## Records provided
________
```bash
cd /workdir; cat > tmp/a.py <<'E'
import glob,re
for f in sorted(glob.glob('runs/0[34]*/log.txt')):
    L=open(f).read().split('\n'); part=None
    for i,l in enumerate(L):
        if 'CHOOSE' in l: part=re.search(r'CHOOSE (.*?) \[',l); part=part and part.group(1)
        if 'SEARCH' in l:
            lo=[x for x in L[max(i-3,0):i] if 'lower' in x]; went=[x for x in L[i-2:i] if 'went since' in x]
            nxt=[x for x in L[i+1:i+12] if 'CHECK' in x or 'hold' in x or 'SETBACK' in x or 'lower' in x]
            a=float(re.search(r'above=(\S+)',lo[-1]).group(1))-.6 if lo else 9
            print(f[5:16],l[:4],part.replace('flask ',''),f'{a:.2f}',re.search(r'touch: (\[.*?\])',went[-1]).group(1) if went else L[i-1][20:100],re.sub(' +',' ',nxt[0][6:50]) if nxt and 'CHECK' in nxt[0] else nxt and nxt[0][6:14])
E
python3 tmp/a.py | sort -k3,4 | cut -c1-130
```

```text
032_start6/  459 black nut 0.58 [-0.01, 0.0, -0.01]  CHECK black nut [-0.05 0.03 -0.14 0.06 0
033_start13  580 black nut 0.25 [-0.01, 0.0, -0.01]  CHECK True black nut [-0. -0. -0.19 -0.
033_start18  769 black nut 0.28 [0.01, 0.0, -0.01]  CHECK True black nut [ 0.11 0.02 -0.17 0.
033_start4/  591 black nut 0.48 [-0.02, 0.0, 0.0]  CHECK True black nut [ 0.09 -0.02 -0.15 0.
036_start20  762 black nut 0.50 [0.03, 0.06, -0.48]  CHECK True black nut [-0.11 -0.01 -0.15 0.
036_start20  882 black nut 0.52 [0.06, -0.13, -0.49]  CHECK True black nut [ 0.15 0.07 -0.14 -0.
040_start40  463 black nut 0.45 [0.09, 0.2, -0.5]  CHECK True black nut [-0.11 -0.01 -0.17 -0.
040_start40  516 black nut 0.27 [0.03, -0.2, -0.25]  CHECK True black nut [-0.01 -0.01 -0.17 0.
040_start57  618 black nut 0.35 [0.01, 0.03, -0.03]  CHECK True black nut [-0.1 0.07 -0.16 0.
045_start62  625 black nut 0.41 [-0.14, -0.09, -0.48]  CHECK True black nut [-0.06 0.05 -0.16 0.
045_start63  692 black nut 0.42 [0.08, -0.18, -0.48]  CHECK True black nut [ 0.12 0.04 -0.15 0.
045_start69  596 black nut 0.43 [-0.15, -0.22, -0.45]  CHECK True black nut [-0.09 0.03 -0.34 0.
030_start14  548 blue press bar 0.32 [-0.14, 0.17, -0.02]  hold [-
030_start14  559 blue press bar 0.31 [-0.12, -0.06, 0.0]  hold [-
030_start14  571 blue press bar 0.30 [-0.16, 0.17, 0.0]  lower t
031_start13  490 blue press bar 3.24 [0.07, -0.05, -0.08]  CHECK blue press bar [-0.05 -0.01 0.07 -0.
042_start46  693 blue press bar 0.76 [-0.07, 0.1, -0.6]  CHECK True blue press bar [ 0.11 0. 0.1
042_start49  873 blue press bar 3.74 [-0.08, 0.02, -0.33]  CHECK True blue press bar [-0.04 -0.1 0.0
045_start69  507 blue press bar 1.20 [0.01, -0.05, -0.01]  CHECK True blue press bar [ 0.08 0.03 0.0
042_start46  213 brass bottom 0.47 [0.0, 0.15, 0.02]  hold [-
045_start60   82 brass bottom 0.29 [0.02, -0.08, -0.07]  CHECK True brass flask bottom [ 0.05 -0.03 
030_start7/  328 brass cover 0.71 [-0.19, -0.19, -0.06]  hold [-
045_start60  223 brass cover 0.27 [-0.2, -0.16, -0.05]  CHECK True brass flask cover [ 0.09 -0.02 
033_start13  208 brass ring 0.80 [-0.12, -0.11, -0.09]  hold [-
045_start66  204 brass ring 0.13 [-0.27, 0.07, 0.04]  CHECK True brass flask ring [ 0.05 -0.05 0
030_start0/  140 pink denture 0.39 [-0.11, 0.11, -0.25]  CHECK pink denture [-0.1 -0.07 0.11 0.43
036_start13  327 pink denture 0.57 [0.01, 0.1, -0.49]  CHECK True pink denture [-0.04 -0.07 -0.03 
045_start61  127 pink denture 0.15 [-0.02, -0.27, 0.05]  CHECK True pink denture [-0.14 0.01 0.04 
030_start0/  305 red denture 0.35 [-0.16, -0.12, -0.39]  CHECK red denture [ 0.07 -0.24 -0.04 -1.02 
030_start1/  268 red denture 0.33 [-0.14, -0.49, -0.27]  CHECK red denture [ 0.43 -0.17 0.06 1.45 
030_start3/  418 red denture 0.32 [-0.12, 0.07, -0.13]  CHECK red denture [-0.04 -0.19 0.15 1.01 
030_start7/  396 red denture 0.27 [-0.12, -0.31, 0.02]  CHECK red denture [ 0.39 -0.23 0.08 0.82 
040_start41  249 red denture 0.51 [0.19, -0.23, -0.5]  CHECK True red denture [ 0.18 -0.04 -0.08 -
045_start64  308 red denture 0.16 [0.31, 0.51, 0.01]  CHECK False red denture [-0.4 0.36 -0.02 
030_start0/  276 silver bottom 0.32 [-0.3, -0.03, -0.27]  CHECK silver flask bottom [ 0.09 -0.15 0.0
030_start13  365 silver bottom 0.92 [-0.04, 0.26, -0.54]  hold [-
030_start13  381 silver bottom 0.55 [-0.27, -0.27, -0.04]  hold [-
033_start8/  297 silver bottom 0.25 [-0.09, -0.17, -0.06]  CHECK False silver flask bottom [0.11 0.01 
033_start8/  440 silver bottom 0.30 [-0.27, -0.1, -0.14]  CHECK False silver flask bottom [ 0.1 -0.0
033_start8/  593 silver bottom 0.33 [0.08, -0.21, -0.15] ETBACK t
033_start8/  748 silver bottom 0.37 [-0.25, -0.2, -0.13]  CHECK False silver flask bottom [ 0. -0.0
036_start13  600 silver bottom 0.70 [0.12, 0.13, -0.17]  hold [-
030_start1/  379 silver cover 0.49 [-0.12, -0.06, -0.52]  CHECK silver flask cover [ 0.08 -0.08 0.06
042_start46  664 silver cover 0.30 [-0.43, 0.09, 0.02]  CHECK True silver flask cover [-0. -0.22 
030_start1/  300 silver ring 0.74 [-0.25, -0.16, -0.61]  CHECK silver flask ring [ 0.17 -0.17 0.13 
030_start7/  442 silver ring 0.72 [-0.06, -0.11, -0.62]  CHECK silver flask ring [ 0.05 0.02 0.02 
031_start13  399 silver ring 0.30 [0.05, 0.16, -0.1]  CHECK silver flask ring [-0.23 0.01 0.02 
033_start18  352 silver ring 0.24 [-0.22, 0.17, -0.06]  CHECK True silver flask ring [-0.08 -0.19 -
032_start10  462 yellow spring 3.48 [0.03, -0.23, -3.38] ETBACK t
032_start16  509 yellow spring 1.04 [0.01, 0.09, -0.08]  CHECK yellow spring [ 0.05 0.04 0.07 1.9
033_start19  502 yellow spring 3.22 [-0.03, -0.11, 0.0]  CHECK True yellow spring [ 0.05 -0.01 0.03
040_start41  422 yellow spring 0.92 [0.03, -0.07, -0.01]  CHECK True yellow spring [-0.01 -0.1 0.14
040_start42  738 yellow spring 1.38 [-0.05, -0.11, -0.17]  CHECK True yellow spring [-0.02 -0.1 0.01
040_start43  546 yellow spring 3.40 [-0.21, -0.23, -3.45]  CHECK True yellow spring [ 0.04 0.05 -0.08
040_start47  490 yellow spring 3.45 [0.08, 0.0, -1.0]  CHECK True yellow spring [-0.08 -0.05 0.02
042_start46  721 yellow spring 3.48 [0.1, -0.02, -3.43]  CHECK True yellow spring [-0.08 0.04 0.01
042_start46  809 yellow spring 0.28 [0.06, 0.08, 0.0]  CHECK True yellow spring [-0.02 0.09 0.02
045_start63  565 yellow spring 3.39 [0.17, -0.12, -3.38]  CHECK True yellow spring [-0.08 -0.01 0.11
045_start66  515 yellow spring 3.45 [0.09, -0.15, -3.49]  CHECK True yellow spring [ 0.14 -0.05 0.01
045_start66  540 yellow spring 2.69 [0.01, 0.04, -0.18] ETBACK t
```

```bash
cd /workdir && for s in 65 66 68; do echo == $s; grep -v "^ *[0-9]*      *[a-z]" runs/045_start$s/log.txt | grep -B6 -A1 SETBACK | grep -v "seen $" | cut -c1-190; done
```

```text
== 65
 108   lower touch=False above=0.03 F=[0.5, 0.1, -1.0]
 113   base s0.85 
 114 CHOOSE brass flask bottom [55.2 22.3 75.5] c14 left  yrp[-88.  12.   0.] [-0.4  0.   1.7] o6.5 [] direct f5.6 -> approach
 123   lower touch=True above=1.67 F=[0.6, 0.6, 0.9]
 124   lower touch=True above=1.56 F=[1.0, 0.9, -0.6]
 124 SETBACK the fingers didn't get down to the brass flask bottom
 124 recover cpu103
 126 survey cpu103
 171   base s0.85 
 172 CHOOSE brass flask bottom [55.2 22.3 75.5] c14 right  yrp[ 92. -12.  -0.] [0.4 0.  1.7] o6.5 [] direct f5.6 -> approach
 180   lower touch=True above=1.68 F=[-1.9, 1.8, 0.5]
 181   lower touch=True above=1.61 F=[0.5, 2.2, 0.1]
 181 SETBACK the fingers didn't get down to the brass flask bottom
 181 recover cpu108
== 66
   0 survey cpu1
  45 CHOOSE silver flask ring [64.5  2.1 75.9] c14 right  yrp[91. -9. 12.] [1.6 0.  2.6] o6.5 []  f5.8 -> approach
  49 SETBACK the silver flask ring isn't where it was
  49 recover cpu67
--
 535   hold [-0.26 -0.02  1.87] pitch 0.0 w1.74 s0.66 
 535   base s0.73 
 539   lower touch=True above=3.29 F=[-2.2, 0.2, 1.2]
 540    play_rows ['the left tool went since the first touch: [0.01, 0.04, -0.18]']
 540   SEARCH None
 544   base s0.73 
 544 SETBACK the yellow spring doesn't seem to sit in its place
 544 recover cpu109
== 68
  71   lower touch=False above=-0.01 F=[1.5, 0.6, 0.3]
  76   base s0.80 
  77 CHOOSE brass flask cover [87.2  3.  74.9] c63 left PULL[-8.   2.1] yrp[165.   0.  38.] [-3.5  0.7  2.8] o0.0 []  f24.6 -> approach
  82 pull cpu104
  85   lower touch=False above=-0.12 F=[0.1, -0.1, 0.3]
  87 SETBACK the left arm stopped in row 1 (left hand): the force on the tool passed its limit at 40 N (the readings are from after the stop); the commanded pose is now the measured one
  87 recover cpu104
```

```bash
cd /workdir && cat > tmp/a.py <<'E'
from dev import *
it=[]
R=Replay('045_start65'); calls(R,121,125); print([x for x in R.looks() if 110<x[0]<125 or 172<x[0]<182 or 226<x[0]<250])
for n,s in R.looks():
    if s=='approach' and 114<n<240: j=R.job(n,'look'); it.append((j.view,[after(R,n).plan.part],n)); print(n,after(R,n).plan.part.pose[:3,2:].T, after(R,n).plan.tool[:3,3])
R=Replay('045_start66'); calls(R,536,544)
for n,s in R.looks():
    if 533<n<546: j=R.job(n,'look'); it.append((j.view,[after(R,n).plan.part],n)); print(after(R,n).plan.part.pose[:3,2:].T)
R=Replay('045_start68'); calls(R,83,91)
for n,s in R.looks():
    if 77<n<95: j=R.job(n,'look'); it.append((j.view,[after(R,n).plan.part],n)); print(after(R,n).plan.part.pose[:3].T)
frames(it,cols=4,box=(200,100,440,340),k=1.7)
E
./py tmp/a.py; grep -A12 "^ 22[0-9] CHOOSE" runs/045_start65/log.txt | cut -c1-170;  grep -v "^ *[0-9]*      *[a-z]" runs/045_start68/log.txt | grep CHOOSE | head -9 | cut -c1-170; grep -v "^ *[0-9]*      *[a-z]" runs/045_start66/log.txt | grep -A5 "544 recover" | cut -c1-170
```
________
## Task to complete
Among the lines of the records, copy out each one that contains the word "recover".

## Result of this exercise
 124 recover cpu103
 181 recover cpu108
  49 recover cpu67
 544 recover cpu109
  87 recover cpu104
./py tmp/a.py; grep -A12 "^ 22[0-9] CHOOSE" runs/045_start65/log.txt | cut -c1-170;  grep -v "^ *[0-9]*      *[a-z]" runs/045_start68/log.txt | grep CHOOSE | head -9 | cut -c1-170; grep -v "^ *[0-9]*      *[a-z]" runs/045_start66/log.txt | grep -A5 "544 recover" | cut -c1-170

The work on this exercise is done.